2015年9月17日木曜日

アーユルヴェーダのプレーヤー(祈りの句)

今回は、アーユルヴェーダ(健康長寿の智慧)を授けた神として崇められる、

ダンヴァンタリ(धन्वन्तरिः [dhanvantariḥ])という名のデーヴァに向けての

祈りの句(シュローカ )を紹介します。

一語一語の意味を、文法的にもわかりやすく説明しますね。
 

ダンヴァンタリ(धन्वन्तरिः [dhanvantariḥ])とは、

ヴィシュヌがデーヴァター達の主治医として現れた形、

つまりヴィシュヌの化身のひとつです。

今回紹介するシュローカは、

アーユルヴェーダの施術を受ける前に、ダンヴァンタリが奉られる祭壇に向かって、

施術をする人とされる人の両方が一緒に、手を合わせて唱える祈りのシュローカです。


नमामि धन्वन्तरिम् आदिदेवं सुरासुरैर्वेन्दितपादपद्मम् ।
[namāmi dhanvantarim ādidevaṃ surāsurairvenditapādapadmam |]

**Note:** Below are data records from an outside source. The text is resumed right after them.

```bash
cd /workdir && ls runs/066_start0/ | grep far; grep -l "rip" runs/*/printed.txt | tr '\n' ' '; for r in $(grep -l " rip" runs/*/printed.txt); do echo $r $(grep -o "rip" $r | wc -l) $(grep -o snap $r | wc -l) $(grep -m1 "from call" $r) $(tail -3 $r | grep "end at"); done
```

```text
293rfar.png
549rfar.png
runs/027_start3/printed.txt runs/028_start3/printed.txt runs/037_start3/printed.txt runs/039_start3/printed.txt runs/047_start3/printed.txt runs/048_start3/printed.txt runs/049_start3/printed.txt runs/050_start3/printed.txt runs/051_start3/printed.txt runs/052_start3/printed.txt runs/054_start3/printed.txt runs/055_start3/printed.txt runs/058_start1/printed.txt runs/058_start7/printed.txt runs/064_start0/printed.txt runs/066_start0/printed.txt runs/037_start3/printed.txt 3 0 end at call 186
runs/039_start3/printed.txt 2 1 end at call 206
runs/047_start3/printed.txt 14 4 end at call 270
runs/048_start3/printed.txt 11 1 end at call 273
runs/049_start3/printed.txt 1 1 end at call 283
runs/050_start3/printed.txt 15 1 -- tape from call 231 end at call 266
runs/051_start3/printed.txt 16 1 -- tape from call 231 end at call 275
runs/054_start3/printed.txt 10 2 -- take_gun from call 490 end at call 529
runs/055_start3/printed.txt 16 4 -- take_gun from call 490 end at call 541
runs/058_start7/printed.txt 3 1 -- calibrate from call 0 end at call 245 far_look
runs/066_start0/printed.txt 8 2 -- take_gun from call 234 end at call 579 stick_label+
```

लोके जरारुग्भयमृत्युनाशं दातारमीशं विविधौषधीनाम् ॥
[loke jarārugbhayamṛtyunāśaṃ dātāramīśaṃ vividhauṣadhīnām ||]


サンスクリット語の祈りのシュローカは全て、

文法的に分析できる文章から成っています。

文章は単語の集まりから構成されています。

文章の中で一番大事で一番最初に見つけるべきは、動詞です。

このシュローカの文章においての動詞は:

नमामि (ナマーミ [namāmi]) = 私は敬礼を示します。


この動詞は、नम् [nam] という動詞の原型が活用したものです。

नम् [nam]は、単に「挨拶する」というよりも「尊敬を表現する」という方が良いでしょう。

尊敬する、ということはつまり、何が尊敬するべき価値かを知っているということです。

知識、特にヴェーダの知識を持っていることは、多大な尊敬に値します。

その価値を知っている人は、知識を持っている人に対して尊敬を表現する行動、

つまり手を合わせたりお辞儀してナマスカーラをします。

しかし、ヴェーダの知識を、いろいろある思想のひとつとして捉えている文化圏の人には、

ヴェーダの知識や、知識を持っている人に対して、尊敬すべき価値が分かりません。

ナマスカーラは、それをされる人の為にあるのではなく、

ナマスカーラをする人の価値感や姿勢を育てる為にあるのです。

シュローカの意味に戻りましょう。

私は誰に対して敬礼を示しているのでしょうか?

サンスクリット語の能動態の文章の中で「~に」という目的語に値する名詞は、

第2格で活用します。このシュローカの中には第2格で活用している名詞が6つあります。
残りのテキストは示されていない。